EnergySolutions Inc. (ES:NYSE) shareholders are set to vote Friday on whether to end the company’s time as a publicly traded entity and merge with a private equity firm.
But, on the eve of that vote, it remained unclear if shareholders will accept the proposed offer of $4.15 cash per share from Energy Capital Partners.
And that’s casting some uncertainty on the future of the Salt Lake City-based nuclear waste company, which operates the nation’s busiest disposal site for low-level radioactive waste in the Utah desert about 80 miles west of its headquarters.
Company spokesman Mark Walker said EnergySolutions would not comment on the vote.
But, in a presentation to shareholders last week, the company’s board pressed shareholders to back the $1.1 billion deal they originally announced in January and sweetened earlier this month.
The board pointed out that shareholders would get a 58 percent premium, based on the share price in the six months prior. The board also noted that two years of failed efforts to secure a better deal means there is "no other viable solution" if the merger falls through.
In addition, company leaders painted a bleak picture for EnergySolutions if shareholders reject the deal on Friday, with such projects as its re-bid of an important cleanup and nuclear plant contract in the United Kingdom on the line.
The consequences could include "financial instability and potential breach of covenants," the shareholder presentation said, "with uncertain options for resolution."
The shareholder presentation directly disputed the report from the previous week by Institutional Shareholder Services (ISS) urging shareholders to vote against the deal.
An influential proxy advisory firm, ISS said the $33.5 million in golden parachutes for the company’s top executives was "excessive" and complained the "low performance goal and the timing of the award raise further concerns." ISS also questioned the way the company was accounting for a $200 reserve for its cleanup of an Illinois reactor and predicting even less waste going to the Utah disposal site.
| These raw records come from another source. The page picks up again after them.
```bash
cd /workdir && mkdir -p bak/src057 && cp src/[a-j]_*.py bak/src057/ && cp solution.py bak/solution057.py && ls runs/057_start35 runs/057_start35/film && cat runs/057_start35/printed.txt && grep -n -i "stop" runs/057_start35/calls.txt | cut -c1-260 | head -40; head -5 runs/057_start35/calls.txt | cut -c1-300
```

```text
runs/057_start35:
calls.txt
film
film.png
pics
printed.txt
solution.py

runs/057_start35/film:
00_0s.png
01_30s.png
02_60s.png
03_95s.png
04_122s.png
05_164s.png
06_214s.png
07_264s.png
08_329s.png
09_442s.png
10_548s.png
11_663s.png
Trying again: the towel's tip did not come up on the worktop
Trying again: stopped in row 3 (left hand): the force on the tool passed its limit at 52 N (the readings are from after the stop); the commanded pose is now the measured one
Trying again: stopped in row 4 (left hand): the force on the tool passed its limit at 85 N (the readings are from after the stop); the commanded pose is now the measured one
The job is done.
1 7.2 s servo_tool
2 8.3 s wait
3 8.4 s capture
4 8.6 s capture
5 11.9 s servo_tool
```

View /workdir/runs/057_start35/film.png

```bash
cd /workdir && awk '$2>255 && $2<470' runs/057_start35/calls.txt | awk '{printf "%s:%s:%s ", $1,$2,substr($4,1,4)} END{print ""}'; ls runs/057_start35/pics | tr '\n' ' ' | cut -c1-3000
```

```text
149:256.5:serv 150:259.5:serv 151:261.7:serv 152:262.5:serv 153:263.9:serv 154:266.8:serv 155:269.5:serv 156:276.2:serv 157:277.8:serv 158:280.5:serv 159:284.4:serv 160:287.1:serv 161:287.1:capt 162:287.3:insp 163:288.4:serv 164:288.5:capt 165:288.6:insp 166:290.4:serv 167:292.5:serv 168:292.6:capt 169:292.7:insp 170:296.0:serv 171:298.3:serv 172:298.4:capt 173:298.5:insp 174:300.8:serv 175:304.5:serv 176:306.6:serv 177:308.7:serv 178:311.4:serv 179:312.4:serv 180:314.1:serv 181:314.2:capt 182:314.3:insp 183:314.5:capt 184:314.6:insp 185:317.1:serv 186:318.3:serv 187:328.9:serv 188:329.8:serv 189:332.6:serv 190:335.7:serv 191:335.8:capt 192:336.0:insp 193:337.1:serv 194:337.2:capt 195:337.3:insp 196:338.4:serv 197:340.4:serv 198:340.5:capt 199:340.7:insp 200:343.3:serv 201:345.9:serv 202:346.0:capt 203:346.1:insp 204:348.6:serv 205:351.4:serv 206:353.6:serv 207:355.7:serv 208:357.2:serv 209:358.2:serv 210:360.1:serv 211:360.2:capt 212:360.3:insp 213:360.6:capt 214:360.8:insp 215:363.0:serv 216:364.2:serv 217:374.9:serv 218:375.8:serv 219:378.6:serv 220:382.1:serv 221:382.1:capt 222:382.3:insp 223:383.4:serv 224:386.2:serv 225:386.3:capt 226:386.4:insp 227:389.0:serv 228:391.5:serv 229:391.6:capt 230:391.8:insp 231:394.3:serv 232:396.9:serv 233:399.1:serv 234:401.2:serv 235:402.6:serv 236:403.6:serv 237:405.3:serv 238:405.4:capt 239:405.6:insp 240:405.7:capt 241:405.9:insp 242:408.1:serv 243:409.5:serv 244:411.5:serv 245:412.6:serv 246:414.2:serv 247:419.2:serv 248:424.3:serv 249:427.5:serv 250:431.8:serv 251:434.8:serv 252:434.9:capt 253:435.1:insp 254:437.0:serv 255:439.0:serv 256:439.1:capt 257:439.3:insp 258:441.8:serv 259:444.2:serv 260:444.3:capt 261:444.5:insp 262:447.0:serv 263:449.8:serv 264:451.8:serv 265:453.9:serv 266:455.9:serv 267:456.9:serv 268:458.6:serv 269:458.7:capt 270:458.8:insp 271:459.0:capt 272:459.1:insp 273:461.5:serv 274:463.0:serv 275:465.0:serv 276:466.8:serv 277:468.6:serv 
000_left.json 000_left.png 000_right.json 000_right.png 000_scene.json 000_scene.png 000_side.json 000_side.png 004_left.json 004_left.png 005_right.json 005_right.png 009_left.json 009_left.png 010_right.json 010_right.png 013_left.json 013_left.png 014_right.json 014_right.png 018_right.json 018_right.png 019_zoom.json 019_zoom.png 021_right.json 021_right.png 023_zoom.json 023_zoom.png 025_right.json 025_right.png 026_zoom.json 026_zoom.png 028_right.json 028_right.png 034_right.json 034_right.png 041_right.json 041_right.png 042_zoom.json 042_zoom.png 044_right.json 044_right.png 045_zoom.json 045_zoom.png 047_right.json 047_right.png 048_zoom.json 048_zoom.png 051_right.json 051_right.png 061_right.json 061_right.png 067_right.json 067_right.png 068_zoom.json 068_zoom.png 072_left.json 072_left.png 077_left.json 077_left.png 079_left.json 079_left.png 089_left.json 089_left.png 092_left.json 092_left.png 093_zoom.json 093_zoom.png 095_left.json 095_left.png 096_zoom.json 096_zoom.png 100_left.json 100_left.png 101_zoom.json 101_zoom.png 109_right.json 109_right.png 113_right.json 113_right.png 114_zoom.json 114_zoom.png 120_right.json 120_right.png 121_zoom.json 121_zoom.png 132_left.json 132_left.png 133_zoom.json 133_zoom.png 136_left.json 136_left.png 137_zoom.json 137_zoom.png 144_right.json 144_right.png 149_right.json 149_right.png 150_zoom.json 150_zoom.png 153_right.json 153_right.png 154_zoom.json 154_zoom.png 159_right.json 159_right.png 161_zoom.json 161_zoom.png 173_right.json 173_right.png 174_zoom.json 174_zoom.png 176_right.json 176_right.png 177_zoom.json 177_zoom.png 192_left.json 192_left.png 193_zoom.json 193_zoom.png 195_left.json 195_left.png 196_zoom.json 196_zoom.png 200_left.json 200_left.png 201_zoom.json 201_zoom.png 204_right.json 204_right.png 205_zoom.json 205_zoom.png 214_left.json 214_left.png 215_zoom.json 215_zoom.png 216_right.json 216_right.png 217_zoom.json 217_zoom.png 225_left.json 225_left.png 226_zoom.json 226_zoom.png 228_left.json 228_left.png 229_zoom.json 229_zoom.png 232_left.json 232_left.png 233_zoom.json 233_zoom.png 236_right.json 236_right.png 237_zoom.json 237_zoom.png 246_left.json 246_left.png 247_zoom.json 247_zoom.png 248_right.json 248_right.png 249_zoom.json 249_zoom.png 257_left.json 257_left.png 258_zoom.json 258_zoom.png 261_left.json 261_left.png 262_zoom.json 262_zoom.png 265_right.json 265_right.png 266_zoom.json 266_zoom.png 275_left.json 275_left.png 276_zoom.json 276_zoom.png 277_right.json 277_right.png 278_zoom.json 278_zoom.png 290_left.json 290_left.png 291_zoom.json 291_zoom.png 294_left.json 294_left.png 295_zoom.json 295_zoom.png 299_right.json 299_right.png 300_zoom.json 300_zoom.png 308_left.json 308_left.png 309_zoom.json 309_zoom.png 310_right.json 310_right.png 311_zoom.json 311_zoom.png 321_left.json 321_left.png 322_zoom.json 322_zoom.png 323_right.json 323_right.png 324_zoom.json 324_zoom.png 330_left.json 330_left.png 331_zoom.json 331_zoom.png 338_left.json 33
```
The company’s largest shareholder, Carlson Capital LP, had threatened to oppose the original proposal in January to pay $3.75 per share. Once the board boosted it to $4.15, it joined other critics in announcing support.
Regulators in Utah, Tennessee, Ohio and South Carolina already have signed off on the change of ownership.
And prospects for the company’s mile-square disposal site in Utah seemed to brighten on Wednesday when the Texas Senate approved a bill that appears to divert low-level radioactive waste from a competing disposal site in Texas and send it to Utah.
HEAL Utah, a frequent critic of EnergySolutions in Utah, said it was concerned shareholders might approve the deal after all.
"Public companies at least are obligated to divulge information which journalists, watchdogs and concerned citizens can scrutinize," said Christopher Thomas, the environmental group’s executive director. "We are fearful that the new owners won’t recognize they need to be open with Utahns."